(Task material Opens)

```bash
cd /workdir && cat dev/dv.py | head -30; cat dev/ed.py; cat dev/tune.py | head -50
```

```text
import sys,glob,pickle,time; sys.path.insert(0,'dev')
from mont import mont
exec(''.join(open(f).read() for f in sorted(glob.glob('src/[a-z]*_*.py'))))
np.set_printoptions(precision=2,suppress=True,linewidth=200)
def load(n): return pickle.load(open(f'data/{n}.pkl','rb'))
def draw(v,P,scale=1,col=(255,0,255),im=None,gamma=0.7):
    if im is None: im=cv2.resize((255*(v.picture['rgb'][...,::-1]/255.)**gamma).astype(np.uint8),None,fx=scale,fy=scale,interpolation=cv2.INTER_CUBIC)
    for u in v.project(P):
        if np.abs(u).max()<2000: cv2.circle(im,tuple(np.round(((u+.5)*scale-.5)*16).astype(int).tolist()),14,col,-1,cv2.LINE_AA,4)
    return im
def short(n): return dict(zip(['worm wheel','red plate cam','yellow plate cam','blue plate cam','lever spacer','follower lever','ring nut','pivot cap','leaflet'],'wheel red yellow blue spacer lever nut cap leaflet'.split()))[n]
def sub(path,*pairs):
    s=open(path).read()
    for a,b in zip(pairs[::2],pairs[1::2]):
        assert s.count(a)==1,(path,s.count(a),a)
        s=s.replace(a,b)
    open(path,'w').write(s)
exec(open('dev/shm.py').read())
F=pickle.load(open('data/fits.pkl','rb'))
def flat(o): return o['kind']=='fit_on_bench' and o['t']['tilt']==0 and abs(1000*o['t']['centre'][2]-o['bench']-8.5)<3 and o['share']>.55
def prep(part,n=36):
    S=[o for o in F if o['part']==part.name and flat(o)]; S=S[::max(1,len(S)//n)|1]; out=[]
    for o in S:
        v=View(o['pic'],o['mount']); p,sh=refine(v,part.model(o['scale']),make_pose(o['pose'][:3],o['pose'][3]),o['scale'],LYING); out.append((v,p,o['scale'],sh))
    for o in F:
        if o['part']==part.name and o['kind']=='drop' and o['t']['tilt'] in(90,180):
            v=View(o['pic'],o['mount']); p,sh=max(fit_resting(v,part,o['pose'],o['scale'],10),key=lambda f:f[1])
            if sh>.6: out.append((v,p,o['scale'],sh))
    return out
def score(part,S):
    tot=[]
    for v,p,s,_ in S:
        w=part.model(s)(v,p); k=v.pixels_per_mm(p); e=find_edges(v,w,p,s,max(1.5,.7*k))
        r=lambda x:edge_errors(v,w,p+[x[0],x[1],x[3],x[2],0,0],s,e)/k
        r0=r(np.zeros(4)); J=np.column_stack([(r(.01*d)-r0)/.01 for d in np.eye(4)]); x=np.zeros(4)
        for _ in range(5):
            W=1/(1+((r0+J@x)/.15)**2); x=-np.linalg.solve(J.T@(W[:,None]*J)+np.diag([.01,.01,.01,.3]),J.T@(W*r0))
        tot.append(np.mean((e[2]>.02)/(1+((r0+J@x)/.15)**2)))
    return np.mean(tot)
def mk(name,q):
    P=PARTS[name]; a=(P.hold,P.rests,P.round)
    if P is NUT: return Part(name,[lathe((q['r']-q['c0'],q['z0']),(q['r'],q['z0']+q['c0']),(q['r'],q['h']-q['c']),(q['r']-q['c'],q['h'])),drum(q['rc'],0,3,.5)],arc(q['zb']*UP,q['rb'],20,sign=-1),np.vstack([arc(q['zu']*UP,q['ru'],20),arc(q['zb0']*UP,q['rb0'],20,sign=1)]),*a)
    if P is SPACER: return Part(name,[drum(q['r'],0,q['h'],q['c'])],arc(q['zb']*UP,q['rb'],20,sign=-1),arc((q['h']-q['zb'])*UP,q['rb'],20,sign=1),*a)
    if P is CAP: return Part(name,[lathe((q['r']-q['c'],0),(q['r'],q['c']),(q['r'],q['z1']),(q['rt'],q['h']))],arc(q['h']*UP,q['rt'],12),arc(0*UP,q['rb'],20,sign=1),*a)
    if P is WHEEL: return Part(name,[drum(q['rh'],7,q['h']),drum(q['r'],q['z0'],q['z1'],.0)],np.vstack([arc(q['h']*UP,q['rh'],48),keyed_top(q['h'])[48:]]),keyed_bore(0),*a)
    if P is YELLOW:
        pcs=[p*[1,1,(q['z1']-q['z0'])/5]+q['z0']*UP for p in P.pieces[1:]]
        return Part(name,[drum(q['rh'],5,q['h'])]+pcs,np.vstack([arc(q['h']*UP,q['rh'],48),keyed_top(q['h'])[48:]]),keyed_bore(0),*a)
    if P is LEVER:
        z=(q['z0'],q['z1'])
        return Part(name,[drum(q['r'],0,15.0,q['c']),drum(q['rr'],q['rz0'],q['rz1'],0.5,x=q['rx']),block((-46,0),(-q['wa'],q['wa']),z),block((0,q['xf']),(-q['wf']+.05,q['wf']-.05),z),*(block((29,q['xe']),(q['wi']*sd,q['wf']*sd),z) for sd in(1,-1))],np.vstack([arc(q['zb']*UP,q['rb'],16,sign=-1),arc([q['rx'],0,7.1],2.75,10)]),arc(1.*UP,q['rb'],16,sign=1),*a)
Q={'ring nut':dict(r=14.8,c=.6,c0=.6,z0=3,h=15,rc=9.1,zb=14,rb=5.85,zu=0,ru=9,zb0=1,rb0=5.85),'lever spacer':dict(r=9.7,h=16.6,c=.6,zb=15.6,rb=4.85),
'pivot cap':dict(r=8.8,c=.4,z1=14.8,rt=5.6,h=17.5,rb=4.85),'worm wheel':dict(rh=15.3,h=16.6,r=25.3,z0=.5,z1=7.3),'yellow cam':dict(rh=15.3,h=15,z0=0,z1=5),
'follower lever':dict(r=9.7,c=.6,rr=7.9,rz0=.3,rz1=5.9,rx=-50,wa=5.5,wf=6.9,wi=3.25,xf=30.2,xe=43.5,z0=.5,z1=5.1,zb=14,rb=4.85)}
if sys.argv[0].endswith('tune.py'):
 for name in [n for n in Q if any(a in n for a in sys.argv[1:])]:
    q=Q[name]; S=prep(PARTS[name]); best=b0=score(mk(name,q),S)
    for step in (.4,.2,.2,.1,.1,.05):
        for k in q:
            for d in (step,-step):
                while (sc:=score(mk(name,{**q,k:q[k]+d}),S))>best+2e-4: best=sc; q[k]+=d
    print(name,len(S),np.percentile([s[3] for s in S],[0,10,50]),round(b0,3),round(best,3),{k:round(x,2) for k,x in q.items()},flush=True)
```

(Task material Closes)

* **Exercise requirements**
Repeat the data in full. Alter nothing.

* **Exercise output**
```bash
cd /workdir && cat dev/dv.py | head -30; cat dev/ed.py; cat dev/tune.py | head -50
```

```text
import sys,glob,pickle,time; sys.path.insert(0,'dev')
from mont import mont
exec(''.join(open(f).read() for f in sorted(glob.glob('src/[a-z]*_*.py'))))
np.set_printoptions(precision=2,suppress=True,linewidth=200)
def load(n): return pickle.load(open(f'data/{n}.pkl','rb'))
def draw(v,P,scale=1,col=(255,0,255),im=None,gamma=0.7):
    if im is None: im=cv2.resize((255*(v.picture['rgb'][...,::-1]/255.)**gamma).astype(np.uint8),None,fx=scale,fy=scale,interpolation=cv2.INTER_CUBIC)
    for u in v.project(P):
        if np.abs(u).max()<2000: cv2.circle(im,tuple(np.round(((u+.5)*scale-.5)*16).astype(int).tolist()),14,col,-1,cv2.LINE_AA,4)
    return im
def short(n): return dict(zip(['worm wheel','red plate cam','yellow plate cam','blue plate cam','lever spacer','follower lever','ring nut','pivot cap','leaflet'],'wheel red yellow blue spacer lever nut cap leaflet'.split()))[n]
def sub(path,*pairs):
    s=open(path).read()
    for a,b in zip(pairs[::2],pairs[1::2]):
        assert s.count(a)==1,(path,s.count(a),a)
        s=s.replace(a,b)
    open(path,'w').write(s)
exec(open('dev/shm.py').read())
F=pickle.load(open('data/fits.pkl','rb'))
def flat(o): return o['kind']=='fit_on_bench' and o['t']['tilt']==0 and abs(1000*o['t']['centre'][2]-o['bench']-8.5)<3 and o['share']>.55
def prep(part,n=36):
    S=[o for o in F if o['part']==part.name and flat(o)]; S=S[::max(1,len(S)//n)|1]; out=[]
    for o in S:
        v=View(o['pic'],o['mount']); p,sh=refine(v,part.model(o['scale']),make_pose(o['pose'][:3],o['pose'][3]),o['scale'],LYING); out.append((v,p,o['scale'],sh))
    for o in F:
        if o['part']==part.name and o['kind']=='drop' and o['t']['tilt'] in(90,180):
            v=View(o['pic'],o['mount']); p,sh=max(fit_resting(v,part,o['pose'],o['scale'],10),key=lambda f:f[1])
            if sh>.6: out.append((v,p,o['scale'],sh))
    return out
def score(part,S):
    tot=[]
    for v,p,s,_ in S:
        w=part.model(s)(v,p); k=v.pixels_per_mm(p); e=find_edges(v,w,p,s,max(1.5,.7*k))
        r=lambda x:edge_errors(v,w,p+[x[0],x[1],x[3],x[2],0,0],s,e)/k
        r0=r(np.zeros(4)); J=np.column_stack([(r(.01*d)-r0)/.01 for d in np.eye(4)]); x=np.zeros(4)
        for _ in range(5):
            W=1/(1+((r0+J@x)/.15)**2); x=-np.linalg.solve(J.T@(W[:,None]*J)+np.diag([.01,.01,.01,.3]),J.T@(W*r0))
        tot.append(np.mean((e[2]>.02)/(1+((r0+J@x)/.15)**2)))
    return np.mean(tot)
def mk(name,q):
    P=PARTS[name]; a=(P.hold,P.rests,P.round)
    if P is NUT: return Part(name,[lathe((q['r']-q['c0'],q['z0']),(q['r'],q['z0']+q['c0']),(q['r'],q['h']-q['c']),(q['r']-q['c'],q['h'])),drum(q['rc'],0,3,.5)],arc(q['zb']*UP,q['rb'],20,sign=-1),np.vstack([arc(q['zu']*UP,q['ru'],20),arc(q['zb0']*UP,q['rb0'],20,sign=1)]),*a)
    if P is SPACER: return Part(name,[drum(q['r'],0,q['h'],q['c'])],arc(q['zb']*UP,q['rb'],20,sign=-1),arc((q['h']-q['zb'])*UP,q['rb'],20,sign=1),*a)
    if P is CAP: return Part(name,[lathe((q['r']-q['c'],0),(q['r'],q['c']),(q['r'],q['z1']),(q['rt'],q['h']))],arc(q['h']*UP,q['rt'],12),arc(0*UP,q['rb'],20,sign=1),*a)
    if P is WHEEL: return Part(name,[drum(q['rh'],7,q['h']),drum(q['r'],q['z0'],q['z1'],.0)],np.vstack([arc(q['h']*UP,q['rh'],48),keyed_top(q['h'])[48:]]),keyed_bore(0),*a)
    if P is YELLOW:
        pcs=[p*[1,1,(q['z1']-q['z0'])/5]+q['z0']*UP for p in P.pieces[1:]]
        return Part(name,[drum(q['rh'],5,q['h'])]+pcs,np.vstack([arc(q['h']*UP,q['rh'],48),keyed_top(q['h'])[48:]]),keyed_bore(0),*a)
    if P is LEVER:
        z=(q['z0'],q['z1'])
        return Part(name,[drum(q['r'],0,15.0,q['c']),drum(q['rr'],q['rz0'],q['rz1'],0.5,x=q['rx']),block((-46,0),(-q['wa'],q['wa']),z),block((0,q['xf']),(-q['wf']+.05,q['wf']-.05),z),*(block((29,q['xe']),(q['wi']*sd,q['wf']*sd),z) for sd in(1,-1))],np.vstack([arc(q['zb']*UP,q['rb'],16,sign=-1),arc([q['rx'],0,7.1],2.75,10)]),arc(1.*UP,q['rb'],16,sign=1),*a)
Q={'ring nut':dict(r=14.8,c=.6,c0=.6,z0=3,h=15,rc=9.1,zb=14,rb=5.85,zu=0,ru=9,zb0=1,rb0=5.85),'lever spacer':dict(r=9.7,h=16.6,c=.6,zb=15.6,rb=4.85),
'pivot cap':dict(r=8.8,c=.4,z1=14.8,rt=5.6,h=17.5,rb=4.85),'worm wheel':dict(rh=15.3,h=16.6,r=25.3,z0=.5,z1=7.3),'yellow cam':dict(rh=15.3,h=15,z0=0,z1=5),
'follower lever':dict(r=9.7,c=.6,rr=7.9,rz0=.3,rz1=5.9,rx=-50,wa=5.5,wf=6.9,wi=3.25,xf=30.2,xe=43.5,z0=.5,z1=5.1,zb=14,rb=4.85)}
if sys.argv[0].endswith('tune.py'):
 for name in [n for n in Q if any(a in n for a in sys.argv[1:])]:
    q=Q[name]; S=prep(PARTS[name]); best=b0=score(mk(name,q),S)
    for step in (.4,.2,.2,.1,.1,.05):
        for k in q:
            for d in (step,-step):
                while (sc:=score(mk(name,{**q,k:q[k]+d}),S))>best+2e-4: best=sc; q[k]+=d
    print(name,len(S),np.percentile([s[3] for s in S],[0,10,50]),round(b0,3),round(best,3),{k:round(x,2) for k,x in q.items()},flush=True)
```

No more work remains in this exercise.